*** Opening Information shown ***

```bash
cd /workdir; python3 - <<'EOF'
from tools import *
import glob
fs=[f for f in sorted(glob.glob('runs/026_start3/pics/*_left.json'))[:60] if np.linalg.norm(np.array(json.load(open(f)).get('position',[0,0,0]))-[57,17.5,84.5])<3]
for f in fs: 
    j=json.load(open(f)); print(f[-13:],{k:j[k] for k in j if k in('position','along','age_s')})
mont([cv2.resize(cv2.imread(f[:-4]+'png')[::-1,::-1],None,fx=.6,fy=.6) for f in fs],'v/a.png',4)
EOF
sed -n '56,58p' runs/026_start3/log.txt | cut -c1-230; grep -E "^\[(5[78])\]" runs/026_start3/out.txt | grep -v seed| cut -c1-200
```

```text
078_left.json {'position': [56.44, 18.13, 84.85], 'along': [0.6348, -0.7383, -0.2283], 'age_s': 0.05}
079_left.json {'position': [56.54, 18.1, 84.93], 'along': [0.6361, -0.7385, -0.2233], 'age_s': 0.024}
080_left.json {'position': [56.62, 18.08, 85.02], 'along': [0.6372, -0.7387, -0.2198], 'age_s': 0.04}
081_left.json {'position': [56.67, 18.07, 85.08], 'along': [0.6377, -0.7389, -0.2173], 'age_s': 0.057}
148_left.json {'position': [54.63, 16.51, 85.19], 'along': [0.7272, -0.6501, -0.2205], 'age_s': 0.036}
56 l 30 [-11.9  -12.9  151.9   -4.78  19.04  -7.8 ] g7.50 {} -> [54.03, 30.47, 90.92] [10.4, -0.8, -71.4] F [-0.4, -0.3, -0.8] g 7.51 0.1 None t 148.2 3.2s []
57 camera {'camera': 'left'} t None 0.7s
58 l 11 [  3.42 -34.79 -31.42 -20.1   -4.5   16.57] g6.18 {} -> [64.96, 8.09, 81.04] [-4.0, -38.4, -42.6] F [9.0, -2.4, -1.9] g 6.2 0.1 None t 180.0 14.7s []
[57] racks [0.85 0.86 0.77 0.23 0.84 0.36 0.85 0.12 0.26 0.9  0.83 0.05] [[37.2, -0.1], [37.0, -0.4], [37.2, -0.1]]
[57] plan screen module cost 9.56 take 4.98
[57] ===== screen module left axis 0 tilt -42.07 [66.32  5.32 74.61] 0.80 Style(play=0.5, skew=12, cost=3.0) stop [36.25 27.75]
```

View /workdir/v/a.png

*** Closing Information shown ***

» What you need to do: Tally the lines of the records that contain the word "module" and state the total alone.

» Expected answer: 2